勉強に追われる学生も、その日だけは思いっきり羽を伸ばせる。そして何より、クラスの発表や出し物を自分たちで作り上げることで、クラス一丸となることができる。結束力が高まり、達成感もある。
「なるほど。それで、意見が出なくて困っていると」
「そうなんです……。一応、クラスの出し物は決まったんですけど、問題はクラス発表の方で……」
2日間に及ぶ文化祭。そこで私たちは、クラスごとに出し物とステージ発表をすることになっている。
クラスの出し物は、文化祭の実行委員の提案で、喫茶店をすることになった。お化け屋敷や迷路のようなものも候補に挙がったけど、作るのが面倒だし。

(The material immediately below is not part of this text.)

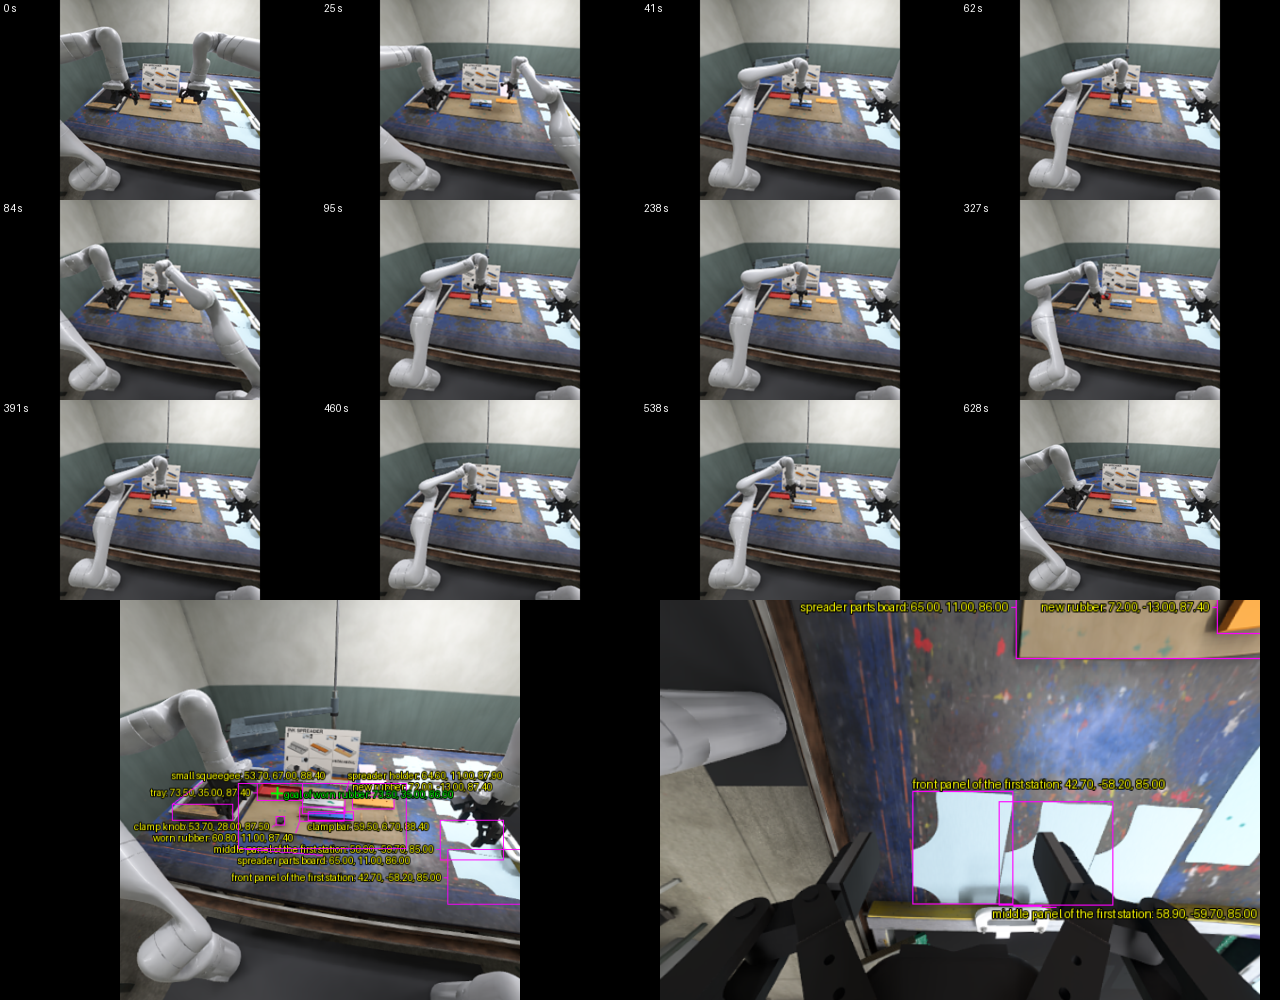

準備も当日の衣装や飾りつけ、店に出すメニュー等だから楽との理由で採用。
で、肝心のクラス発表。ホールを丸一日貸し切り、各学年の全クラスが順番に発表を行っていく。
どんな発表をしてもかまわないとのこと。ミュージカルや劇、コントもありらしい。まぁ、コントをするクラスはないだろうけど……。
一応、私たちのクラスは劇をすることは決まっている。まぁ無難だし……。けど、そこで止まってしまった。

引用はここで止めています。